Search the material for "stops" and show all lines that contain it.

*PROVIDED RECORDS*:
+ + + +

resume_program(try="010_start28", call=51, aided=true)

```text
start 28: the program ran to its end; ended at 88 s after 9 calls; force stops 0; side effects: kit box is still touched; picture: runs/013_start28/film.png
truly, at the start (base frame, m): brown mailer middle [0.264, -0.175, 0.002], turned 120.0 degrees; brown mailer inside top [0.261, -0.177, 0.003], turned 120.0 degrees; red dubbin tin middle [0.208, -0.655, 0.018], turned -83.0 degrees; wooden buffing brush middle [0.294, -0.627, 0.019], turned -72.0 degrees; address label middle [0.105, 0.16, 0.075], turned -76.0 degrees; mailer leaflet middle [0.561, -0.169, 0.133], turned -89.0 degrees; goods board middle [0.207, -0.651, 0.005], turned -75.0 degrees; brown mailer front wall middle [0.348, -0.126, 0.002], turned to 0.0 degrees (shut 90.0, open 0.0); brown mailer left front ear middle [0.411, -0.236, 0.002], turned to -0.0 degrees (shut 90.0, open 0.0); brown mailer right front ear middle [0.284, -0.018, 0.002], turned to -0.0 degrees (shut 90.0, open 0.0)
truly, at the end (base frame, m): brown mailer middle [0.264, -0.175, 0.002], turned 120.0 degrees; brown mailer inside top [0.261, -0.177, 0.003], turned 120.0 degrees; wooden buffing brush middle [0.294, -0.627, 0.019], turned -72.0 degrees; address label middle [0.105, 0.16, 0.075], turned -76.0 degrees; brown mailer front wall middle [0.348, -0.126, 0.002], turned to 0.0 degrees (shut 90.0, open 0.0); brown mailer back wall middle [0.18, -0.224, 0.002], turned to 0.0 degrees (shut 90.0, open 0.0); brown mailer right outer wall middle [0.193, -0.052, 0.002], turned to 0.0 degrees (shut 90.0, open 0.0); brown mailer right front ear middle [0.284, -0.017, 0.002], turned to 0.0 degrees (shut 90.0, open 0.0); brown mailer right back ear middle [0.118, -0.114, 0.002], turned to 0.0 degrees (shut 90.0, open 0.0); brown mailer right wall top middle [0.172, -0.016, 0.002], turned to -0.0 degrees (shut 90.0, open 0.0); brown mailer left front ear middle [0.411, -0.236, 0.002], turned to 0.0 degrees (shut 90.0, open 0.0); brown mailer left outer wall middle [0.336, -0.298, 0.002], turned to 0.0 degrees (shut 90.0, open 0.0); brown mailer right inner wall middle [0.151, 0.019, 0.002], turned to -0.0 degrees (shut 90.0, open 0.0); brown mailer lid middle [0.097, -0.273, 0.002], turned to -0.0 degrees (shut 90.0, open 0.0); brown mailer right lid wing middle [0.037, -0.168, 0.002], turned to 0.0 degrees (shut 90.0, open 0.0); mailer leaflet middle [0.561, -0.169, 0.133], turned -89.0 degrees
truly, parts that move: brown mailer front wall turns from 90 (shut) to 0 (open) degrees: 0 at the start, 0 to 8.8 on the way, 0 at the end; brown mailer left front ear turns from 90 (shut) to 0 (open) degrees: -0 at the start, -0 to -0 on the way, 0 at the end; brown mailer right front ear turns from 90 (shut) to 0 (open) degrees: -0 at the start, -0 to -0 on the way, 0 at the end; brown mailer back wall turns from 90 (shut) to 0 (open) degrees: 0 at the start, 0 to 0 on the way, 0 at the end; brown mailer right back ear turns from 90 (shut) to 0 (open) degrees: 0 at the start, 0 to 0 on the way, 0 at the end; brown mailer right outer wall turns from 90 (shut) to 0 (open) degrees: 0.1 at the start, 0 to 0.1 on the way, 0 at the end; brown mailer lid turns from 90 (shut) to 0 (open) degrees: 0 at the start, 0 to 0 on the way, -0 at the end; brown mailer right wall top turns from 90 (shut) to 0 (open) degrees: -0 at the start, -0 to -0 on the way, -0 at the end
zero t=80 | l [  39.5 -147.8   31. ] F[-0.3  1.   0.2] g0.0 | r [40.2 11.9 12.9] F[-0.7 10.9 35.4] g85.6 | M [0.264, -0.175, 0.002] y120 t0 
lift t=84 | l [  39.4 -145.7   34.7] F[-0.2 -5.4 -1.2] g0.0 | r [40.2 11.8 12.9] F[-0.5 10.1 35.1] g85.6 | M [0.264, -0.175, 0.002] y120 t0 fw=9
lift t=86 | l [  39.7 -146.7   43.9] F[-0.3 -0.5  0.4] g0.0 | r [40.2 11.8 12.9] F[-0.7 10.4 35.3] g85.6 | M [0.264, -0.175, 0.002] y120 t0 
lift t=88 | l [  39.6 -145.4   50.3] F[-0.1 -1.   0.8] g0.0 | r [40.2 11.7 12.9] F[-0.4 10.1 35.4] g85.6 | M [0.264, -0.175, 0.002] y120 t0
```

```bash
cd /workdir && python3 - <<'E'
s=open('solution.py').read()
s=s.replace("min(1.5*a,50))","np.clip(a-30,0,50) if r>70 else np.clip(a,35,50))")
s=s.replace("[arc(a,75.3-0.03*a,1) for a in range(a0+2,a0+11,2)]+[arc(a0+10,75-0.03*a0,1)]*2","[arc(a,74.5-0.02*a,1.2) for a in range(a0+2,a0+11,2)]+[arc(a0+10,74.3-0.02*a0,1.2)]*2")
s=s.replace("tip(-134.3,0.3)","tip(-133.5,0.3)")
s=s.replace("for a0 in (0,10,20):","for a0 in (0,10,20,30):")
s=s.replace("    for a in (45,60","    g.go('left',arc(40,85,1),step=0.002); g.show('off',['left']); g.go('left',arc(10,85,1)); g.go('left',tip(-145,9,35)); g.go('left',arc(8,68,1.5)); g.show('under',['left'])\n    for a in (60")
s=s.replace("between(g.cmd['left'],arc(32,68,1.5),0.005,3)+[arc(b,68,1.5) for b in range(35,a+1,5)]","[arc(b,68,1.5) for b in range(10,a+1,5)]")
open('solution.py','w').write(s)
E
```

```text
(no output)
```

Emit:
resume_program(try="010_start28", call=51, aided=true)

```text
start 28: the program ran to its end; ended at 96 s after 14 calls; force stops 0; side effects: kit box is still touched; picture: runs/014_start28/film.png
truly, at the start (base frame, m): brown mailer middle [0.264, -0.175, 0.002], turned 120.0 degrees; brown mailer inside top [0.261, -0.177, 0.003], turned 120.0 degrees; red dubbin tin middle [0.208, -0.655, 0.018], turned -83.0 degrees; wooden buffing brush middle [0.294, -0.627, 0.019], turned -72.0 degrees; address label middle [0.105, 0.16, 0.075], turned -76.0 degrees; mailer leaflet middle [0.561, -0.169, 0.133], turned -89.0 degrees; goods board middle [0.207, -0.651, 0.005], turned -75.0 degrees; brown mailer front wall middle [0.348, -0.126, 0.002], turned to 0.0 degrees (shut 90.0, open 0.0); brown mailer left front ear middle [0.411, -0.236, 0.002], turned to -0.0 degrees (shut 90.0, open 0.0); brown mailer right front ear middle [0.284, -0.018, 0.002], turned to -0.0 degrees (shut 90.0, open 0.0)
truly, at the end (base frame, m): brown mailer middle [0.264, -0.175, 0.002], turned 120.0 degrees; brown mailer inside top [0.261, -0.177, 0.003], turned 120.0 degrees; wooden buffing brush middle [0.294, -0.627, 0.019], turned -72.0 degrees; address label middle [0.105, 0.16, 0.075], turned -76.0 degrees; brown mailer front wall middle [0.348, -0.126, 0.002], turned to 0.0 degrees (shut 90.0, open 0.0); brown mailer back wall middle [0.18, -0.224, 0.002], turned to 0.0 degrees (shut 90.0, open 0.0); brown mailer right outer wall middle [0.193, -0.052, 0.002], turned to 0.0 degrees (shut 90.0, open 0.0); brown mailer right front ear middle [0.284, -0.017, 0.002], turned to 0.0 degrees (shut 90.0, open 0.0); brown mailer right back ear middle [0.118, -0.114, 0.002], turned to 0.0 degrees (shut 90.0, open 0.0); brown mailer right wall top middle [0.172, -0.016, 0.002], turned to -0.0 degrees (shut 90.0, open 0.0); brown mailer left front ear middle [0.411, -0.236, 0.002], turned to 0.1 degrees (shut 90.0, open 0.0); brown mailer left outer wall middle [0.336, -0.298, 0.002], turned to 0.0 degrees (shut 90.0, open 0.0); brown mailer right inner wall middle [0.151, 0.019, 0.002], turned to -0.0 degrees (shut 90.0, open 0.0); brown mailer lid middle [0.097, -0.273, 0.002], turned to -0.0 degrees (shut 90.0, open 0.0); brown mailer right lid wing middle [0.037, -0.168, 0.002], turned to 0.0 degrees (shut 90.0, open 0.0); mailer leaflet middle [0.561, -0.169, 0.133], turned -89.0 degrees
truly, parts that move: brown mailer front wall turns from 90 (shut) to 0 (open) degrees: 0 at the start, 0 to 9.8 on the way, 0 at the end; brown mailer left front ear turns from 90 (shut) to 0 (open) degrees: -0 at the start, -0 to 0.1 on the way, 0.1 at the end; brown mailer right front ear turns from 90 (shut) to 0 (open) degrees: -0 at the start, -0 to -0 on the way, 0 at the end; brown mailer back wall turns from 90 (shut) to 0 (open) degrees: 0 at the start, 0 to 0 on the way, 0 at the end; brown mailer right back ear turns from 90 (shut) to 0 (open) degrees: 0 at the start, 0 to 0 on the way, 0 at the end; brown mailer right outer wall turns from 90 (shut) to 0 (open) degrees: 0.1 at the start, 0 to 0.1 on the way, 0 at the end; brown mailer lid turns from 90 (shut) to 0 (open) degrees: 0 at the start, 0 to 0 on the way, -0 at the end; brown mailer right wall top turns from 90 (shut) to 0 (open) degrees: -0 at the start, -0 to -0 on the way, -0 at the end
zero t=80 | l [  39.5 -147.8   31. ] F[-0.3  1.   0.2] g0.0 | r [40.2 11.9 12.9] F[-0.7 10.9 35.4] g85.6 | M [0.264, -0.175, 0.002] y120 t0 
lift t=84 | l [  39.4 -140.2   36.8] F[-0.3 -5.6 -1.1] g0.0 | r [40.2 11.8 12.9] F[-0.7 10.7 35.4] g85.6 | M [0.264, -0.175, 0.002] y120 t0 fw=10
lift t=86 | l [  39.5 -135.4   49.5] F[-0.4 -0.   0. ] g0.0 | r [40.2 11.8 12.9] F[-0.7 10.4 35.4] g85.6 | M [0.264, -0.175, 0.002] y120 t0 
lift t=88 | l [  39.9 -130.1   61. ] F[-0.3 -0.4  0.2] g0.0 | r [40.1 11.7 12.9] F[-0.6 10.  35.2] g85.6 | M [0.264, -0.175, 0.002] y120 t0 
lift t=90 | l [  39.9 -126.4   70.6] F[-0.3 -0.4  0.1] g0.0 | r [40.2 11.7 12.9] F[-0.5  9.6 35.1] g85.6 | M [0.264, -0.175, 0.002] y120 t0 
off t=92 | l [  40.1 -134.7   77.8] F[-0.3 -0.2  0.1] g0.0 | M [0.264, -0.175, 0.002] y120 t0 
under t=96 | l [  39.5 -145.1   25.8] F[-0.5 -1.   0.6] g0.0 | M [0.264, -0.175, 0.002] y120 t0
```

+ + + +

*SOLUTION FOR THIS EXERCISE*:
start 28: the program ran to its end; ended at 88 s after 9 calls; force stops 0; side effects: kit box is still touched; picture: runs/013_start28/film.png
start 28: the program ran to its end; ended at 96 s after 14 calls; force stops 0; side effects: kit box is still touched; picture: runs/014_start28/film.png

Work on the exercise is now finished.